Como mi espejo y mi madre y toda mi familia lo atestiguan , es fácil reconocer a un insomne: esas ojeras de mapache enclenque, el labio inferior caído (cual Angelina Jolie entrada en senectud). Basta observar su expresión: parece un montón de nieve de Holanda sabor M&M's a medio derretir, y si se pudiera introducir a su cabeza, sus pensamientos se antojan dispersos.
El insomnio es traidor, la cama parece tentadora y deliciosa, la computadora parece un sushi con salmón. Uno se acurruca en ella, dichosamente cómodo, y todo empieza pareciendo que todo estaría mejor en otra almohada. Porque hoy SÍ, hoy sí decidí dormir temprano.
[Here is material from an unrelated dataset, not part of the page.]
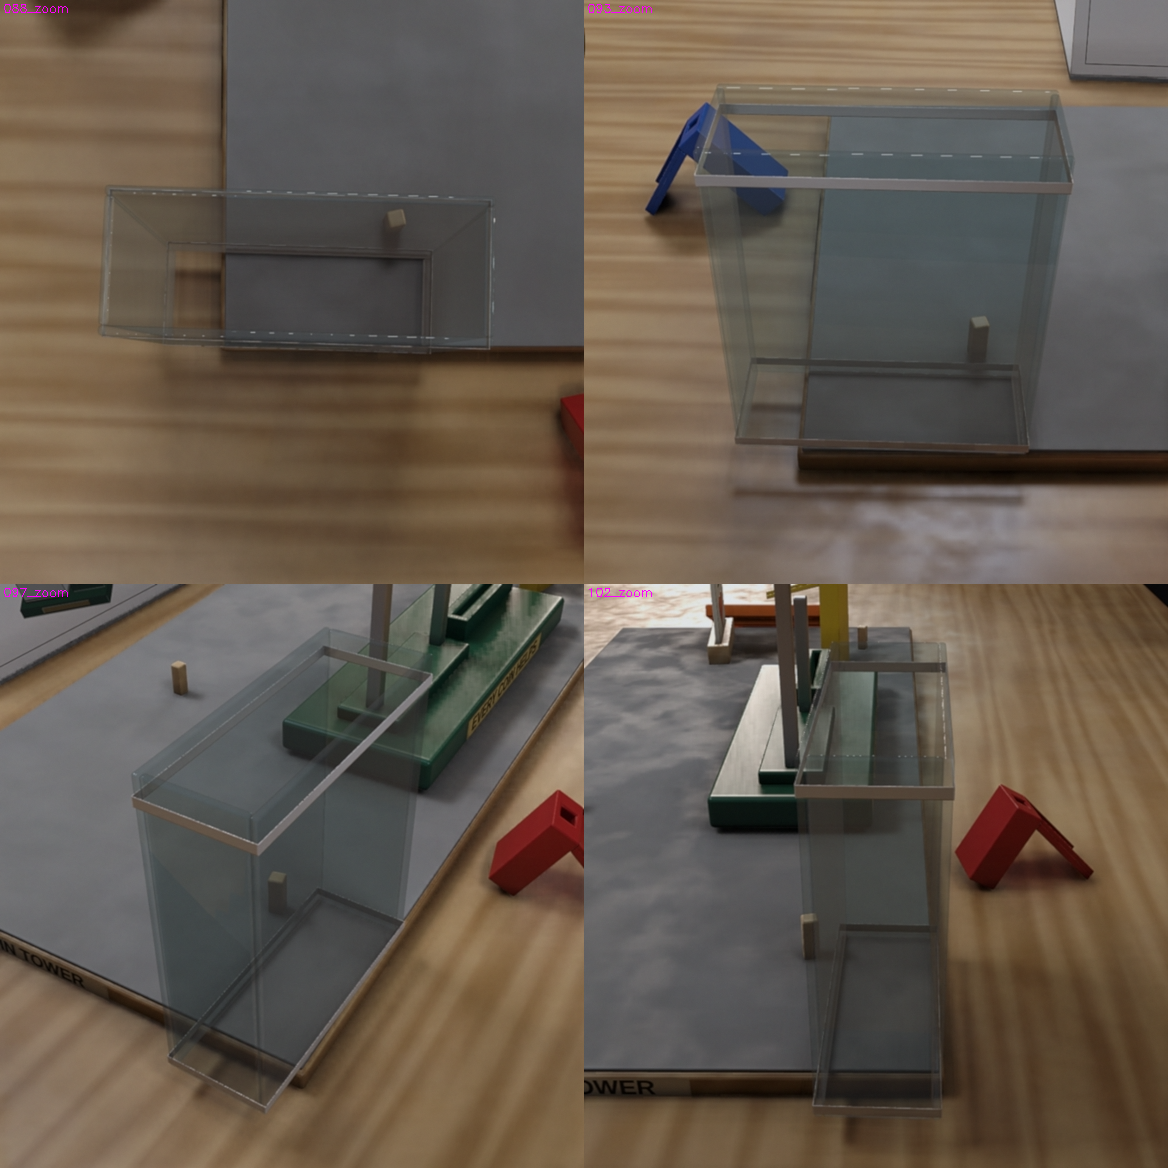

Sobreviene el pánico y la mente se persigue a sí misma. Y las inquietudes ¿le di la cena a mi gato? ¿desconecté el regulador? ¿huele a quemado? ¿quien se quedará mis barbies cuando muera?
Tal vez las preguntas extravagantes funcionen: ¿me aprendí los 10 mandamientos en el catecismo? sé que no debemos matar al prójimo, vamos bien. ¿Debo comer, quizás?
Voy a la cocina, y queda una quesadilla de las 8 que cené, ¡Ah! tal vez la gula es un mandamiento del señor.
De nuevo en la cama, me asalta de nuevo la hipocondría, ¿no será ese dolor de estómago un síntoma de tuberculosis?, la una de la madrugada, las dos, las tres, me tomaré mi pastilla para las lombrices.
Duermo a intervalos, ¿en qué sílaba se acentúa mandrágora?, ¿cuál es el origen de la palabra médula? ¿quién descubrió el fémur de Juan?
Milagrosamente regreso a mi mundo de flores de girasol en una pradera en el desierto, pienso que Arjona tal vez ya habló de eso en alguna canción. Y de repente suena el despertador de mi celular Nokia del año del caldo, de caldo de pollo viejito.